Arrêté et mis en résidence surveillée il y a trois ans, Mimmo Lucano a été condamné, le 30 septembre dernier, à 13 ans de prison et 500 000 euros d’amende. La justice lui reproche d’avoir facilité le séjour d’une femme en lui donnant une carte d’identité alors qu’elle était déboutée du droit d’asile ou d’avoir attribué des services municipaux à des coopératives faisant travailler des habitants et des migrants sans être passé par les procédures habituelles d’appel d’offres [5].
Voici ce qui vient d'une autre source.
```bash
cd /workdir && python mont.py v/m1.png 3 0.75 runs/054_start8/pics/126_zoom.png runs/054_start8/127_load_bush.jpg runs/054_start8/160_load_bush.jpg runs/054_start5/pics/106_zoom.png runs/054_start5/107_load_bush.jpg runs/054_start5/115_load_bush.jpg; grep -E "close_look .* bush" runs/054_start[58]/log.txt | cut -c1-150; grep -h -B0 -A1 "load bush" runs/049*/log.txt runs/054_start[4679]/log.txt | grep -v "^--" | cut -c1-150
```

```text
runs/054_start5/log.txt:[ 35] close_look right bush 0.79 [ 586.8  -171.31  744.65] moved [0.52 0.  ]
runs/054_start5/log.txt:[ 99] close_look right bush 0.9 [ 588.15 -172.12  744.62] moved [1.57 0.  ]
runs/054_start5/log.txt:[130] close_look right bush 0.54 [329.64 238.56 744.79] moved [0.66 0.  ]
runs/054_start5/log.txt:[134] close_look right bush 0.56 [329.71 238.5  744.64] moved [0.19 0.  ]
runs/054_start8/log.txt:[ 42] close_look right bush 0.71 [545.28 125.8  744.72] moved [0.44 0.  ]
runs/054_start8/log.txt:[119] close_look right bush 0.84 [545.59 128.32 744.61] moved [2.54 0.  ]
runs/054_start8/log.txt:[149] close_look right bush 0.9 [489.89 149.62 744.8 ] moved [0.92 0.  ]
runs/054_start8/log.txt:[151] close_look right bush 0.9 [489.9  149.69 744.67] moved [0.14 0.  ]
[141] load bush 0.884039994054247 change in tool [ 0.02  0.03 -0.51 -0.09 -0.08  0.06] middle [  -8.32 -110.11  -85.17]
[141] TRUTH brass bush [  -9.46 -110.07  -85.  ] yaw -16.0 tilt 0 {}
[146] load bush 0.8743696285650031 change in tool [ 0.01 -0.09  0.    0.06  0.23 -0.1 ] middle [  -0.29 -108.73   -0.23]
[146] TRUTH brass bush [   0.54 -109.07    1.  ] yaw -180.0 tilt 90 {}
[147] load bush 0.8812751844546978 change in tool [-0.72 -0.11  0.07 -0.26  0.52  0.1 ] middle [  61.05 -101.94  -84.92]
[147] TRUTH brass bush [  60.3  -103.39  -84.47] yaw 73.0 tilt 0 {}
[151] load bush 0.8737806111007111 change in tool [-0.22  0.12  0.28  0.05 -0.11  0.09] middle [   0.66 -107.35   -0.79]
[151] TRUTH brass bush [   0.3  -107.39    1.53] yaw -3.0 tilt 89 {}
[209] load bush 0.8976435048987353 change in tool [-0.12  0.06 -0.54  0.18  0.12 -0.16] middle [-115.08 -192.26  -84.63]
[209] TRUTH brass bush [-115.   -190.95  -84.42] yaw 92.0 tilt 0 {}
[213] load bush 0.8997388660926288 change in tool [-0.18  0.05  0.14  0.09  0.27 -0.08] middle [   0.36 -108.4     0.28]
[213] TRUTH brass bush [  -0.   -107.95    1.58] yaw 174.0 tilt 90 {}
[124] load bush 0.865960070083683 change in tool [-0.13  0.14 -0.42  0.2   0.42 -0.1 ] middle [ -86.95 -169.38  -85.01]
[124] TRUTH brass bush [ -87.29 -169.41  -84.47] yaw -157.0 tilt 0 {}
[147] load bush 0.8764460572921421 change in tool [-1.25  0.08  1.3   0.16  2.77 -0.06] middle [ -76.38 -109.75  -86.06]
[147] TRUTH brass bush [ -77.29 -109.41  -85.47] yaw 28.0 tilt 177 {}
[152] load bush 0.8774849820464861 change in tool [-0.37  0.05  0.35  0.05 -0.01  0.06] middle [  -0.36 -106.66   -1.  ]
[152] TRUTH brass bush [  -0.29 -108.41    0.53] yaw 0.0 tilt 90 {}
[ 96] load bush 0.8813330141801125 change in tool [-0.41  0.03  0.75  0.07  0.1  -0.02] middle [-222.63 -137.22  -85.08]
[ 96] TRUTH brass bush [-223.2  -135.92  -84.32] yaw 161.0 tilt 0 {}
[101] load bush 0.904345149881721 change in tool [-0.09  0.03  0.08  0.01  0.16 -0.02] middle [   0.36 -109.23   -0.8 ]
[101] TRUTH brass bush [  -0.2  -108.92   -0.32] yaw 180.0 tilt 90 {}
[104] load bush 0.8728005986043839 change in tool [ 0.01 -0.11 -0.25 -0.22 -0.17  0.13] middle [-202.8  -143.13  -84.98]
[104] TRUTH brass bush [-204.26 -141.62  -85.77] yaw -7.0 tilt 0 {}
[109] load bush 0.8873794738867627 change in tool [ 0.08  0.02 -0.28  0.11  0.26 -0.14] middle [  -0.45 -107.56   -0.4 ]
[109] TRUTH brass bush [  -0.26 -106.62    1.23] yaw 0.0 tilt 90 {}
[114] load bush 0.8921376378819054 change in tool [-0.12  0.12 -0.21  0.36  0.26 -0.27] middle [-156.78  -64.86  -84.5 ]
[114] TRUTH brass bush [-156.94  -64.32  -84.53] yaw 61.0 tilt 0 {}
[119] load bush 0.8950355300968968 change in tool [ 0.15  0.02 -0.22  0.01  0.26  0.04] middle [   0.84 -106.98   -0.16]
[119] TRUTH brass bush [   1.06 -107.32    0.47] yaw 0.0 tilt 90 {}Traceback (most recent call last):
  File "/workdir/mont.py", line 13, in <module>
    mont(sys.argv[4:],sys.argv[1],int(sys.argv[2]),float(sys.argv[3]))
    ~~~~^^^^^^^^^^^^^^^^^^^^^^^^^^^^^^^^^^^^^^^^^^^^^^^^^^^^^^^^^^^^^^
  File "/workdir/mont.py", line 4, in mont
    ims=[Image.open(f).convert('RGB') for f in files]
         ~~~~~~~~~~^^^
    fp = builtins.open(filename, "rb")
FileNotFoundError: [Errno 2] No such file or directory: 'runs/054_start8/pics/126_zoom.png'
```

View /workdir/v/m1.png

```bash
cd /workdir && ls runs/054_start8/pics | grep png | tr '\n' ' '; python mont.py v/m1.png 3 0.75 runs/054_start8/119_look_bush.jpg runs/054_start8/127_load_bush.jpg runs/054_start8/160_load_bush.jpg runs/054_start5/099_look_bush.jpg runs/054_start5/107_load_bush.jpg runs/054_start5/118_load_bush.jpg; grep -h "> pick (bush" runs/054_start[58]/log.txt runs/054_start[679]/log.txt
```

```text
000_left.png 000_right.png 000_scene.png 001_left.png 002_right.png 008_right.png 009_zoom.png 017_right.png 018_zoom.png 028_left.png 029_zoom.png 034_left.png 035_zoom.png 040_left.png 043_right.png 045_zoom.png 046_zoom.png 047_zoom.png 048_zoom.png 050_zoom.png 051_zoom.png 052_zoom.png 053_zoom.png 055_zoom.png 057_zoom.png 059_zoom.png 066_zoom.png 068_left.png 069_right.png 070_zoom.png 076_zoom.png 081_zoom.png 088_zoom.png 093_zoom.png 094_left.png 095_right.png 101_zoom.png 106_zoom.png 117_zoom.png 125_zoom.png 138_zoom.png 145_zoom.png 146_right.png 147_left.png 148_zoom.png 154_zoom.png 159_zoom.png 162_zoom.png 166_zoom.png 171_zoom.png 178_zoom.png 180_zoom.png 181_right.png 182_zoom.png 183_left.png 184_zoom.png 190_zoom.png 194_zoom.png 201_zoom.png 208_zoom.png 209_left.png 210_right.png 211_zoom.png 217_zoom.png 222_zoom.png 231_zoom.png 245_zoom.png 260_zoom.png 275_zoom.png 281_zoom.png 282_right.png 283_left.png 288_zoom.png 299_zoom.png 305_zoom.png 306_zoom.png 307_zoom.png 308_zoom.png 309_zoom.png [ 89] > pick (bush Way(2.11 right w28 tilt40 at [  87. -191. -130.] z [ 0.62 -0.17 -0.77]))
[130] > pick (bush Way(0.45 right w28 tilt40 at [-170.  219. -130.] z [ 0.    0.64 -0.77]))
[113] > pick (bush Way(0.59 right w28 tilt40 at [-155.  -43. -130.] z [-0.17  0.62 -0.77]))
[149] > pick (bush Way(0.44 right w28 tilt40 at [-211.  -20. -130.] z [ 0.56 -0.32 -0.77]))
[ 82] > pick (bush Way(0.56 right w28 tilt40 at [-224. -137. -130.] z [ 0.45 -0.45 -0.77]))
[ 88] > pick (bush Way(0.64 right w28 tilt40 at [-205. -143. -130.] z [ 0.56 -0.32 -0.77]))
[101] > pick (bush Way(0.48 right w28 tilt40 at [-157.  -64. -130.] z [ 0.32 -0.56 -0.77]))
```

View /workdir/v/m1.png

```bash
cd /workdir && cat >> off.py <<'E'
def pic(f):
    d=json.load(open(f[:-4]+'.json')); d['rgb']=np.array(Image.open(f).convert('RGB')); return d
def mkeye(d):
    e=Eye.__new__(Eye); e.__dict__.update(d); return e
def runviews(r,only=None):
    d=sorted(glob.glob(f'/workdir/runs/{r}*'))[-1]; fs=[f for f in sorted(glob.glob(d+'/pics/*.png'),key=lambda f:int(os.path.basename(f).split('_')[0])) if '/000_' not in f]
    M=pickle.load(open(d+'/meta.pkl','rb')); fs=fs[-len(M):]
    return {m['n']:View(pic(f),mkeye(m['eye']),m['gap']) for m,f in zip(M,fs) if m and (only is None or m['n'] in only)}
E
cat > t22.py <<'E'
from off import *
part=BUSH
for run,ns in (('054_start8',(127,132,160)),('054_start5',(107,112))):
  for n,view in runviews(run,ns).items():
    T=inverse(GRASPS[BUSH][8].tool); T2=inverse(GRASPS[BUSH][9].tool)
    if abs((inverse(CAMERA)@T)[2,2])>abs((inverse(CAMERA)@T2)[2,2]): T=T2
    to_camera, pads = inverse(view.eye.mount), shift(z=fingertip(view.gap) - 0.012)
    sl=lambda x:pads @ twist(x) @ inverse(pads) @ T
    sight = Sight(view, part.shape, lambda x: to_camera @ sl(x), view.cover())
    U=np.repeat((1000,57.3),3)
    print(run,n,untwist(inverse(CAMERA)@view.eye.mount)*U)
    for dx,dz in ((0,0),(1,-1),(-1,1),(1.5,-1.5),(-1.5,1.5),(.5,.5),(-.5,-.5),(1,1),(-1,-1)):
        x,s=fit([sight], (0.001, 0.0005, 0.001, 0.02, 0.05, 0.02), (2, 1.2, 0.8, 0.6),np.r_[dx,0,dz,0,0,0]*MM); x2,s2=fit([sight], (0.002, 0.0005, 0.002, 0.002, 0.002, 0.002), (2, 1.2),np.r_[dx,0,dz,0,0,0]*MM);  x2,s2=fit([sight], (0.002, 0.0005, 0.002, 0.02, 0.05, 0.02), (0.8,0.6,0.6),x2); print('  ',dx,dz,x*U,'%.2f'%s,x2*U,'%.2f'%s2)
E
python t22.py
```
Des accusations portées, aucune ne vient constater un enrichissement personnel, un intérêt particulier : Mimmo n’a agi que parce qu’il est profondément convaincu des nécessités de la solidarité humaine. Et nombreuses ont été les réactions qui ont souligné la disproportion entre les faits reprochés et l’acharnement juridique dont Mimmo fait l’objet.

Pourtant, tout a été fait pour mettre à mal l’expérience utopique et solidaire de Riace : suppression des aides publiques par le gouvernement de Matteo Salvini [6], arrestation et assignation à résidence de Mimmo, suspension de ses fonctions électives puis exil de sa commune par décision judiciaire et enfin condamnation à la prison.

Dans une région marquée par la corruption et les pires dérives mafieuses, qui pourrait justifier que la lourdeur de la peine infligée à Mimmo soit la même que celle infligée à la même période à un autre calabrais condamné pour association de malfaiteurs, abus de pouvoir détournements de fonds et une vingtaine d’autres chefs d’accusation [7] ?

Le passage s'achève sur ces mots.